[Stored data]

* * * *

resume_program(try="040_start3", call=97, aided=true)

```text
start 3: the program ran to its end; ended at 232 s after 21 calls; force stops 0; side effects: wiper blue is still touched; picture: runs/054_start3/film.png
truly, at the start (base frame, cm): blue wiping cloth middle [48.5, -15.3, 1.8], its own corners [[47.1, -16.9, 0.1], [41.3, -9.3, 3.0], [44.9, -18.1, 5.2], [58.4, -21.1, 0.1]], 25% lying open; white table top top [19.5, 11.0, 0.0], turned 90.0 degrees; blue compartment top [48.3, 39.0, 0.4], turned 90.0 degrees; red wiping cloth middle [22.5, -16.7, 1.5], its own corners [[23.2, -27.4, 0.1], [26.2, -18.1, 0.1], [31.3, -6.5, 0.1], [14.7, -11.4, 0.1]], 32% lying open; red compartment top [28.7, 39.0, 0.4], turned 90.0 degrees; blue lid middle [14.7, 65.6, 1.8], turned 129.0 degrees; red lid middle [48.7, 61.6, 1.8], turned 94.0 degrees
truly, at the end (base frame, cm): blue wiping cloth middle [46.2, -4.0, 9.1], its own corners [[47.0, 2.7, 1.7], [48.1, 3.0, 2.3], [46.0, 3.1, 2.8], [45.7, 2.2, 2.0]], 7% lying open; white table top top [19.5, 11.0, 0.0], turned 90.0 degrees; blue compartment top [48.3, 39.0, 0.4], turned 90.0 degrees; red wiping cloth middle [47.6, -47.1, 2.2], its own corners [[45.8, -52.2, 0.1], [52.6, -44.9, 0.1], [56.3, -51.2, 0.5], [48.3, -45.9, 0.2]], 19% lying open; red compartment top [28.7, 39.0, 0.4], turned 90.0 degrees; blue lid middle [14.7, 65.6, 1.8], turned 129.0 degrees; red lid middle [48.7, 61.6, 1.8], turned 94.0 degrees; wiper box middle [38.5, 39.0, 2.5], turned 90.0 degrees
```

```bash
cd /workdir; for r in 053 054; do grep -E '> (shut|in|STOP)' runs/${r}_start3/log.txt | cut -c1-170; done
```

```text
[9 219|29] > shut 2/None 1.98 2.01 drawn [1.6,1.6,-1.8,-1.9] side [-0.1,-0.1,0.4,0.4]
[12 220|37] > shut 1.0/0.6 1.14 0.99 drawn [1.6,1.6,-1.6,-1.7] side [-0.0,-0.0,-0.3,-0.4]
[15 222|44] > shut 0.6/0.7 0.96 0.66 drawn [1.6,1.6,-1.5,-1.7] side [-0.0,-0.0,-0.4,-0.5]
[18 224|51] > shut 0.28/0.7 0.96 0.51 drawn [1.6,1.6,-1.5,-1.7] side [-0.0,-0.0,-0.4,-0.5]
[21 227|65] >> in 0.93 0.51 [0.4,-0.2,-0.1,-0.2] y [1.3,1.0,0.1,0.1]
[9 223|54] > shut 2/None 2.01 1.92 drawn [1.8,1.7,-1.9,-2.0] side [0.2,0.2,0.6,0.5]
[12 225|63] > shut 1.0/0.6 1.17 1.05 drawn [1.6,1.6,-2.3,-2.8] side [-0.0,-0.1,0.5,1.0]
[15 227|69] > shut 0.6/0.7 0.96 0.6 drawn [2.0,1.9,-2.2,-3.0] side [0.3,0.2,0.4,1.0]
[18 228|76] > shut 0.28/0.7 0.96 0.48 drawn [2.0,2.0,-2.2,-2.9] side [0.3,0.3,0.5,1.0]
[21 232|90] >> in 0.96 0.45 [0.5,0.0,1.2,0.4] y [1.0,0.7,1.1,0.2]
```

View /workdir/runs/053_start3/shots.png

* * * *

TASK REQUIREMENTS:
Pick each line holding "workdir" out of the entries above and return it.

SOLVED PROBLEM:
cd /workdir; for r in 053 054; do grep -E '> (shut|in|STOP)' runs/${r}_start3/log.txt | cut -c1-170; done
View /workdir/runs/053_start3/shots.png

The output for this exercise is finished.